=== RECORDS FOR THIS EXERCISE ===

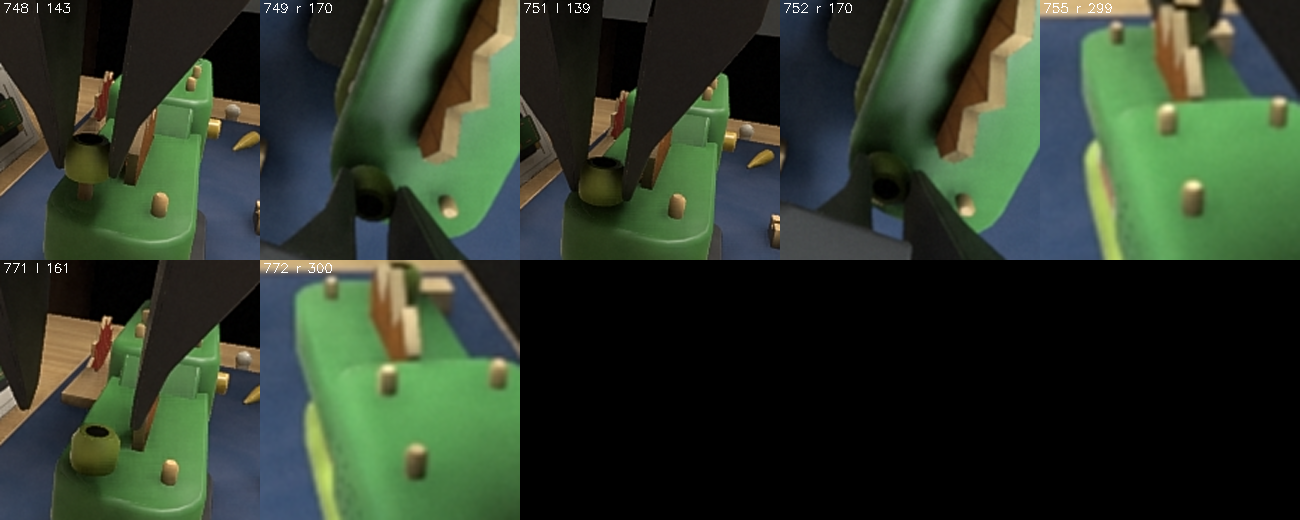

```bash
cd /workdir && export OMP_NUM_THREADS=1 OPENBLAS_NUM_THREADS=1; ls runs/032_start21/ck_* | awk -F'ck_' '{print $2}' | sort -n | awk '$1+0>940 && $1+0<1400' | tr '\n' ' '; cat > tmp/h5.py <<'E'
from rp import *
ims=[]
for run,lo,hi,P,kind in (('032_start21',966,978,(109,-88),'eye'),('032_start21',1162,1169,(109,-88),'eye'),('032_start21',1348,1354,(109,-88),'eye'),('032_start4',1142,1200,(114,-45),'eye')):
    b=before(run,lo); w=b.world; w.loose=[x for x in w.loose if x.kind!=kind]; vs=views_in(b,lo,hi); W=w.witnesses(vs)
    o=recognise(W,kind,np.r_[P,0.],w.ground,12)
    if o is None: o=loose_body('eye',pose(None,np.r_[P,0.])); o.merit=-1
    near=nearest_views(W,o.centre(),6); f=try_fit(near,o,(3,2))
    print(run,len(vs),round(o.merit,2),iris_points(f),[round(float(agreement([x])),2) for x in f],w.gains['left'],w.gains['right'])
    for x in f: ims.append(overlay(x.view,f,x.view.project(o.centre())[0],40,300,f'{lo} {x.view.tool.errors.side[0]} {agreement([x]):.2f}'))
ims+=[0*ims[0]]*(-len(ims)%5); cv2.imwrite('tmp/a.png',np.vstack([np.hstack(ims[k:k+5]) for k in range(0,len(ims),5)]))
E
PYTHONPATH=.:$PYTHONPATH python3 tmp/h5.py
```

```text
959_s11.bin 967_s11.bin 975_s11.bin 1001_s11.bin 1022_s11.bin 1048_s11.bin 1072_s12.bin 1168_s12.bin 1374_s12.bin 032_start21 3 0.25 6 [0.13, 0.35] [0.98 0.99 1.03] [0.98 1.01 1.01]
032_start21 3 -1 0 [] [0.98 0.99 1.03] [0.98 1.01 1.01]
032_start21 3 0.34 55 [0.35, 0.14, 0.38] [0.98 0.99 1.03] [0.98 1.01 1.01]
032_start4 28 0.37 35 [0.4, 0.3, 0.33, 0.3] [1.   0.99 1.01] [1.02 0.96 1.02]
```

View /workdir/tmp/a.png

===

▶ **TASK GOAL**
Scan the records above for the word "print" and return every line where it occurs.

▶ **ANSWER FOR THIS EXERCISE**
cd /workdir && export OMP_NUM_THREADS=1 OPENBLAS_NUM_THREADS=1; ls runs/032_start21/ck_* | awk -F'ck_' '{print $2}' | sort -n | awk '$1+0>940 && $1+0<1400' | tr '\n' ' '; cat > tmp/h5.py <<'E'
    print(run,len(vs),round(o.merit,2),iris_points(f),[round(float(agreement([x])),2) for x in f],w.gains['left'],w.gains['right'])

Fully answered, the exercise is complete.